LONDON -- Scotland's criminal appeals body said Wednesday that the family of a Libyan man jailed for the 1988 bombing of an American airliner over the town of Lockerbie can launch a posthumous appeal against his conviction.
The Scottish Criminal Cases Review Commission said the family of Abdelbaset al-Megrahi is “entitled to instruct" an appeal against his 2001 conviction for blowing up Pan Am Flight 103 on Dec. 21, 1988. The bombing killed all 259 people aboard the plane and another 11 on the ground.
The family will now take its case to Scotland's High Court for determination.
Commission chief executive Gerard Sinclair said “it will be for the appeal court to decide whether there has been a miscarriage of justice in this case.”
Al-Megrahi, a former Libyan intelligence officer, lost one appeal and abandoned another before being freed in 2009 on compassionate grounds.

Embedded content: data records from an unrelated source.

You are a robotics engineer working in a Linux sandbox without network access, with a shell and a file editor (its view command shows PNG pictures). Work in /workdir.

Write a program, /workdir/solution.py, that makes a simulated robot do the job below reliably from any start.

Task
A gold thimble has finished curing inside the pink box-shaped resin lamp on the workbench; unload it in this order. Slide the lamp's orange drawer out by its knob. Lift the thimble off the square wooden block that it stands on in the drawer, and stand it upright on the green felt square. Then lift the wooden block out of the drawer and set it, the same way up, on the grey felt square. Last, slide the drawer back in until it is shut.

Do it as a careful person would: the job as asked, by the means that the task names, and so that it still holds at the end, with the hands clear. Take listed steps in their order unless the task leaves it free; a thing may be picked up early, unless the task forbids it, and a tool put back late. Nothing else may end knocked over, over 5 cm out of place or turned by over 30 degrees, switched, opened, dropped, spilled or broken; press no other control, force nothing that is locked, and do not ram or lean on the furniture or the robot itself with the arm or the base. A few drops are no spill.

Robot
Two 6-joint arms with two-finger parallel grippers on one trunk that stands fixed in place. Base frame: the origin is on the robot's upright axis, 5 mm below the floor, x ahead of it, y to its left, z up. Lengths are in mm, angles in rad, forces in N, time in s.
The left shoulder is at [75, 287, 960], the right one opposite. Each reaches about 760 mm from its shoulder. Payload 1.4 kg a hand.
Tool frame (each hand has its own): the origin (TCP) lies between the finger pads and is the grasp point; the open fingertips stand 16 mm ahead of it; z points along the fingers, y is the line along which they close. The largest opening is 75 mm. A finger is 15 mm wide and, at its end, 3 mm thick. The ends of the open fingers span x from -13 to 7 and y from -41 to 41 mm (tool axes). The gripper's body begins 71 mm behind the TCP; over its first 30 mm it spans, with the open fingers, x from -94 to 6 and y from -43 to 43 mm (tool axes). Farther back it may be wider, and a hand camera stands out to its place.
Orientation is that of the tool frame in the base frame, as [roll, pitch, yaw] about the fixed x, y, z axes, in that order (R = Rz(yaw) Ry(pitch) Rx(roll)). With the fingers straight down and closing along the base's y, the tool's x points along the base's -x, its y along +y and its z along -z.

He died of cancer in 2012, still protesting his innocence. His family has sought to overturn the murder conviction, citing concerns about the evidence, including doubts about the timer alleged to have detonated the bomb.
“This is the second time that the commission has carried out what I believe has been a rigorous and independent review of this particular conviction, and we note that since our last review, further information has become available," said Bill Matthews, chairman of the review commission.
The case of Al-Megrahi's family is supported by the families of some Lockerbie victims, who say the full truth about the bombing has not emerged.
At a news conference, family lawyer Aamer Anwar read a statement from al-Megrahi's son, Ali.
“Finally my family has hope that our father's name will be cleared. I am grateful to all those who have supported my family in their long struggle for justice,” he said.